The G7 finance ministers and central bank governors have met and agreed to work towards common principles for state-backed digital currencies and publish their conclusions this year. They said these digital currencies “could act as both a liquid, safe settlement asset and as an anchor for the payments system.”
G7 Setting Common Rules for Central Bank Digital Currencies
The G7 finance ministers met in London on June 4-5, the first face-to-face meeting of finance chiefs since the G20 finance leaders met in Saudi Arabia in February last year. The meeting followed the one held virtually on May 28 where the G7 finance ministers and central bank governors attended. The G7 comprises the U.S., U.K., Japan, Germany, France, Italy, and Canada.

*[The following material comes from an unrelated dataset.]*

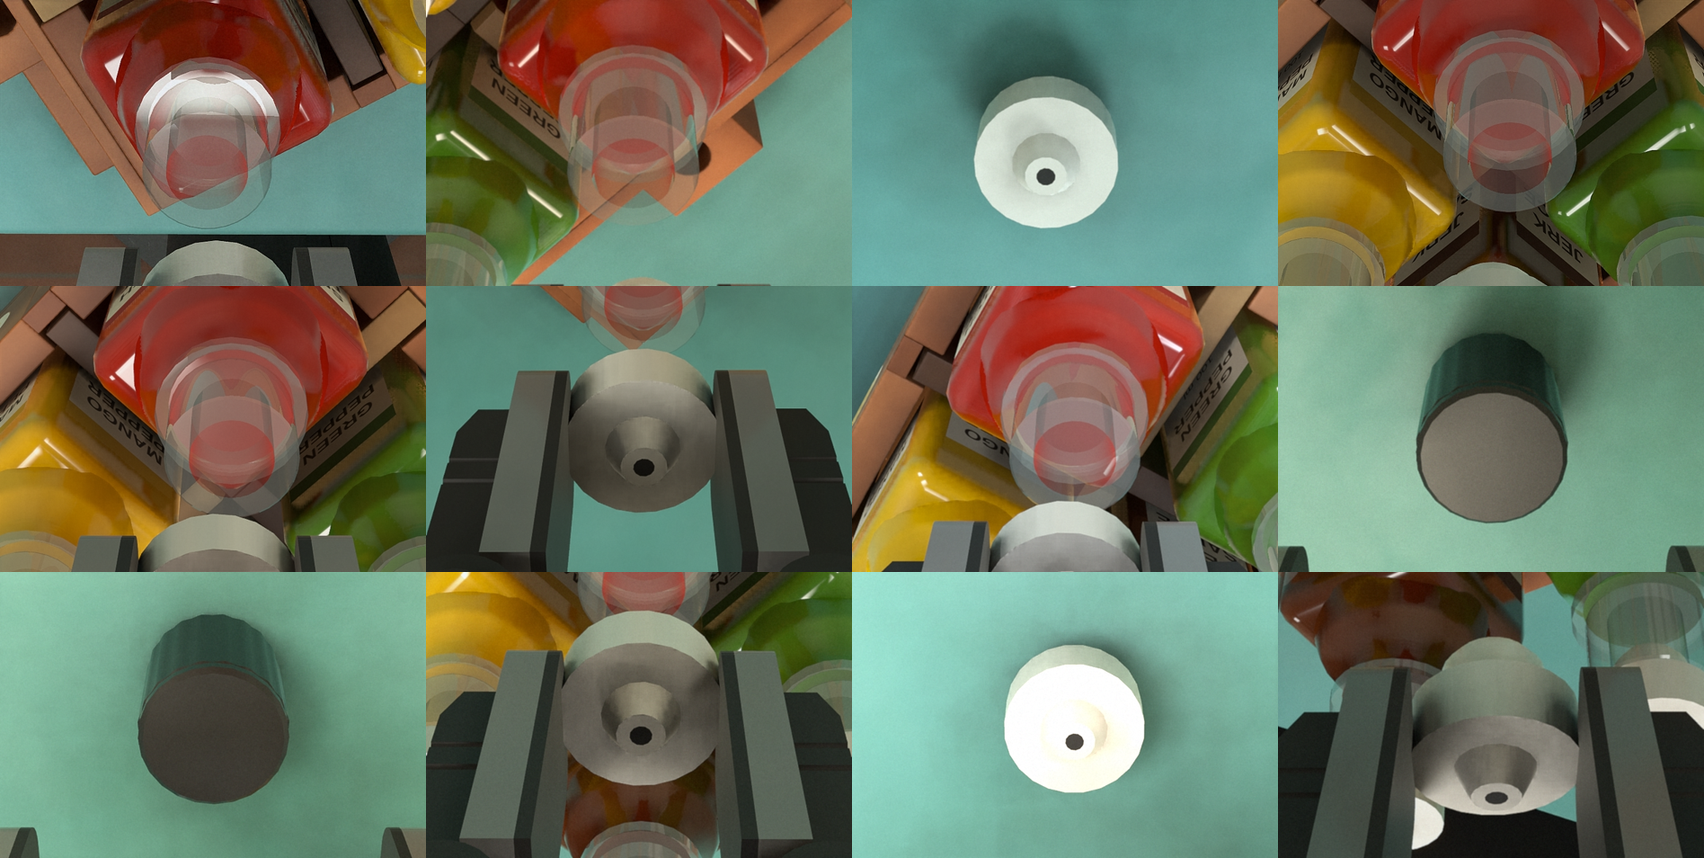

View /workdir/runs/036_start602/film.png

Among the topics they discussed was central bank digital currencies (CBDCs), according to the G7 Finance Ministers and Central Bank Governors Communiqué published Saturday.
“Innovation in digital money and payments has the potential to bring significant benefits but also raise public policy and regulatory issues,” the communiqué reads.
Noting that the G7 central banks “have been exploring the opportunities, challenges, as well as the monetary and financial stability implications of central bank digital currencies,” the finance leaders declared: “we commit to work together, as finance ministries and central banks, within our respective mandates, on their wider public policy implications.” They elaborated:
We note that any CBDCs, as a form of central bank money, could act as both a liquid, safe settlement asset and as an anchor for the payments system.
“Our objective is to ensure that CBDCs are grounded in long-standing public sector commitments to transparency, the rule of law, and sound economic governance,” they continued.
“CBDCs should be resilient and energy-efficient; support innovation, competition, inclusion, and could enhance cross-border payments; they should operate within appropriate privacy frameworks and minimise spillovers,” they added, emphasizing:
We will work towards common principles and publish conclusions later in the year.
The heads of the International Monetary Fund (IMF), World Bank Group, Organisation for Economic Cooperation and Development (OECD), Eurogroup, and Financial Stability Board (FSB) also participated in the G7 finance chiefs’ meetings.